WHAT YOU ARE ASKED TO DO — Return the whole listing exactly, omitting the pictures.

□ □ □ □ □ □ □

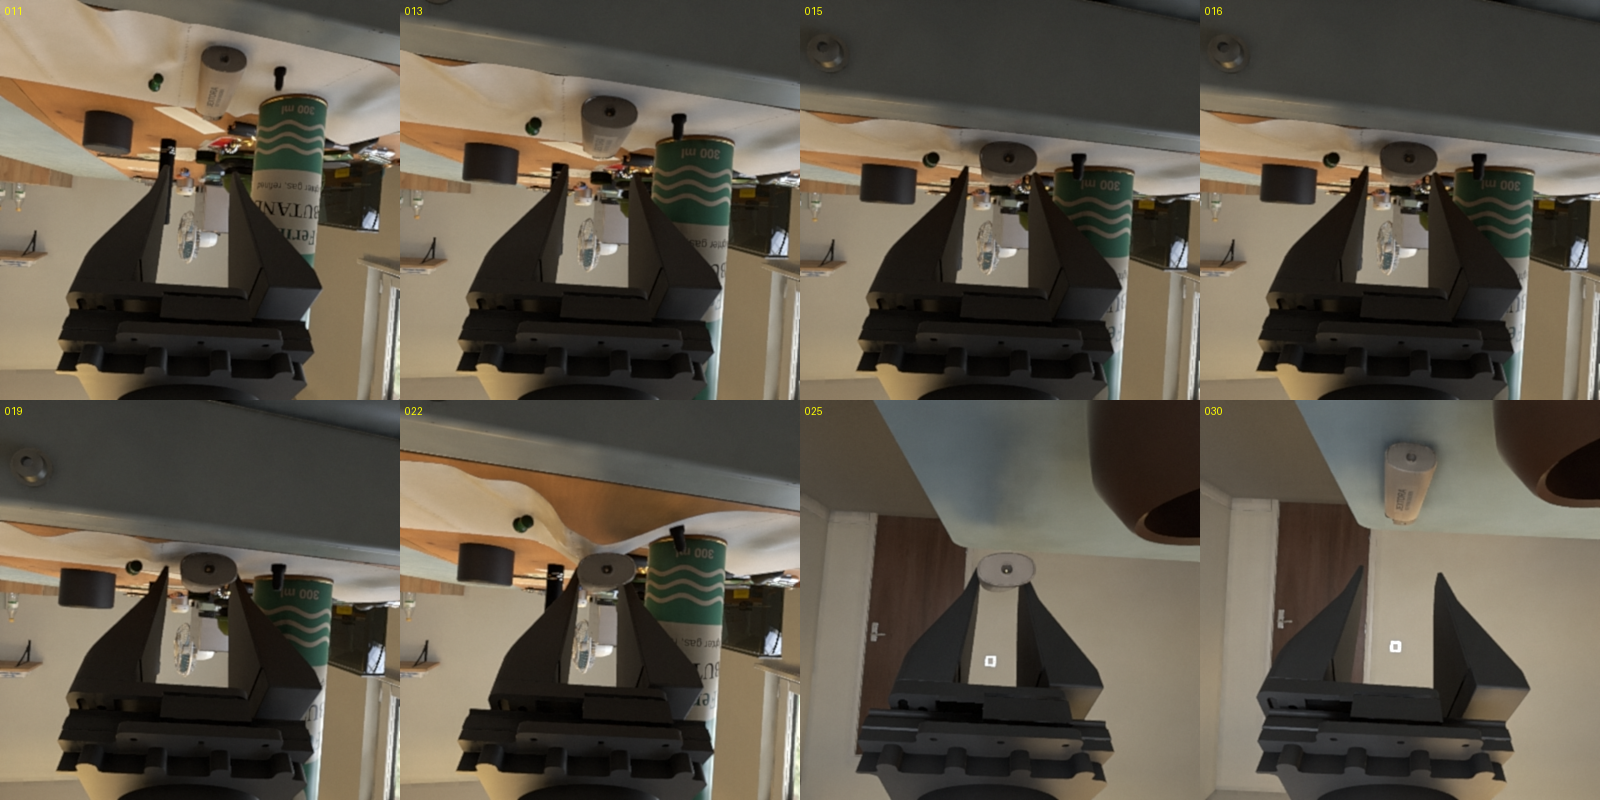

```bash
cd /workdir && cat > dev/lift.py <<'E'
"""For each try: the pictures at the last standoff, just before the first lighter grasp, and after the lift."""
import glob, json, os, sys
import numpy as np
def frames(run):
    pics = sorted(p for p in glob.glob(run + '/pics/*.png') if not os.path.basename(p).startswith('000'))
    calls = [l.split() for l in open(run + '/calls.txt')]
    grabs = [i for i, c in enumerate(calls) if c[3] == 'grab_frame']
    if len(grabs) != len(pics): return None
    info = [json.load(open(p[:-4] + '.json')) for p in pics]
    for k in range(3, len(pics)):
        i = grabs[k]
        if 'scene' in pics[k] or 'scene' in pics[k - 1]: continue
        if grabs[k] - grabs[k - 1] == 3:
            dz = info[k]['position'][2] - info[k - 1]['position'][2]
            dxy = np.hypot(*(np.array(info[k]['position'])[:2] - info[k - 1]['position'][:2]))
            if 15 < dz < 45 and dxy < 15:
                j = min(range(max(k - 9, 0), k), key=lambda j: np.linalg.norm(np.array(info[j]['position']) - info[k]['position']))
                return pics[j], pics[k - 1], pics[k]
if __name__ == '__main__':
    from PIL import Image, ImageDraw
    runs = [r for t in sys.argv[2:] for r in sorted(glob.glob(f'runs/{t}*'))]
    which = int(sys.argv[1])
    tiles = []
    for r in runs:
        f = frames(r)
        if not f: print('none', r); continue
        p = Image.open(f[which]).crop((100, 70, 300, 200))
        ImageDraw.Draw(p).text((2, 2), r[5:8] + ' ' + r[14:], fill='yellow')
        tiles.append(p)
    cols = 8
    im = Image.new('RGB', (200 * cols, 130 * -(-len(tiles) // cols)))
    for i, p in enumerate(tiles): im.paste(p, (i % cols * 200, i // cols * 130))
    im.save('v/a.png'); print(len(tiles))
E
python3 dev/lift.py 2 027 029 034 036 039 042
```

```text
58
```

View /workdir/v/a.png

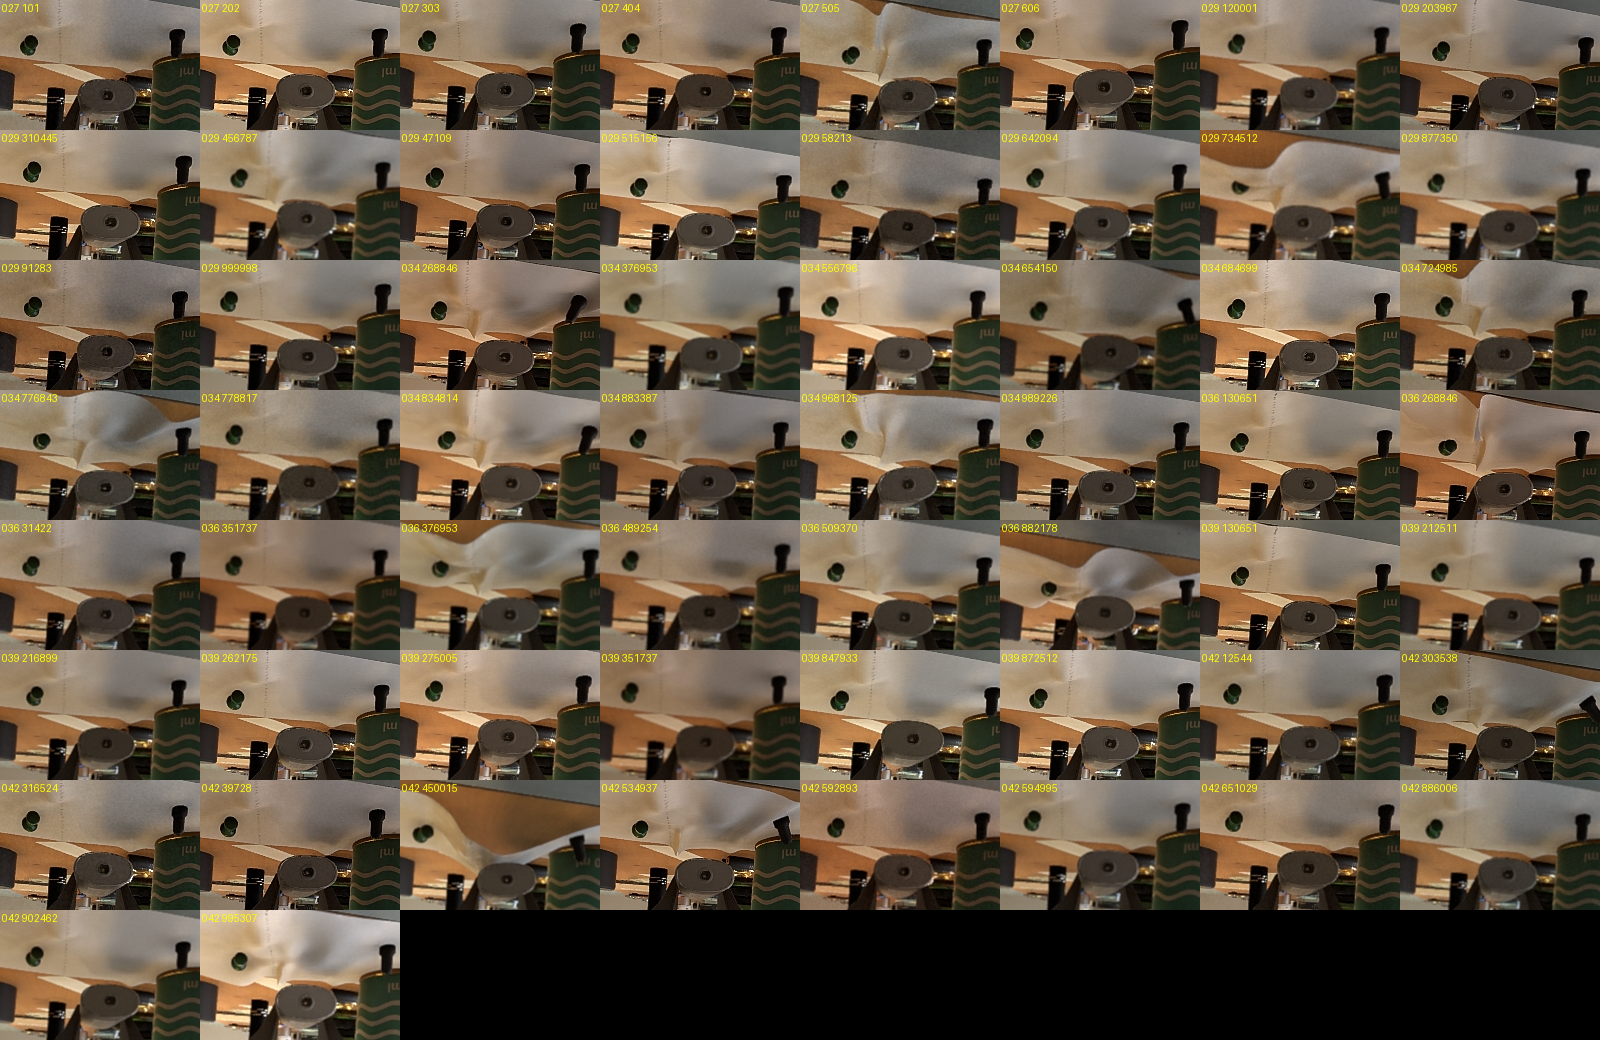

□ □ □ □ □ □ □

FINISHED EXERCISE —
```bash
cd /workdir && cat > dev/lift.py <<'E'
"""For each try: the pictures at the last standoff, just before the first lighter grasp, and after the lift."""
import glob, json, os, sys
import numpy as np
def frames(run):
    pics = sorted(p for p in glob.glob(run + '/pics/*.png') if not os.path.basename(p).startswith('000'))
    calls = [l.split() for l in open(run + '/calls.txt')]
    grabs = [i for i, c in enumerate(calls) if c[3] == 'grab_frame']
    if len(grabs) != len(pics): return None
    info = [json.load(open(p[:-4] + '.json')) for p in pics]
    for k in range(3, len(pics)):
        i = grabs[k]
        if 'scene' in pics[k] or 'scene' in pics[k - 1]: continue
        if grabs[k] - grabs[k - 1] == 3:
            dz = info[k]['position'][2] - info[k - 1]['position'][2]
            dxy = np.hypot(*(np.array(info[k]['position'])[:2] - info[k - 1]['position'][:2]))
            if 15 < dz < 45 and dxy < 15:
                j = min(range(max(k - 9, 0), k), key=lambda j: np.linalg.norm(np.array(info[j]['position']) - info[k]['position']))
                return pics[j], pics[k - 1], pics[k]
if __name__ == '__main__':
    from PIL import Image, ImageDraw
    runs = [r for t in sys.argv[2:] for r in sorted(glob.glob(f'runs/{t}*'))]
    which = int(sys.argv[1])
    tiles = []
    for r in runs:
        f = frames(r)
        if not f: print('none', r); continue
        p = Image.open(f[which]).crop((100, 70, 300, 200))
        ImageDraw.Draw(p).text((2, 2), r[5:8] + ' ' + r[14:], fill='yellow')
        tiles.append(p)
    cols = 8
    im = Image.new('RGB', (200 * cols, 130 * -(-len(tiles) // cols)))
    for i, p in enumerate(tiles): im.paste(p, (i % cols * 200, i // cols * 130))
    im.save('v/a.png'); print(len(tiles))
E
python3 dev/lift.py 2 027 029 034 036 039 042
```

```text
58
```

View /workdir/v/a.png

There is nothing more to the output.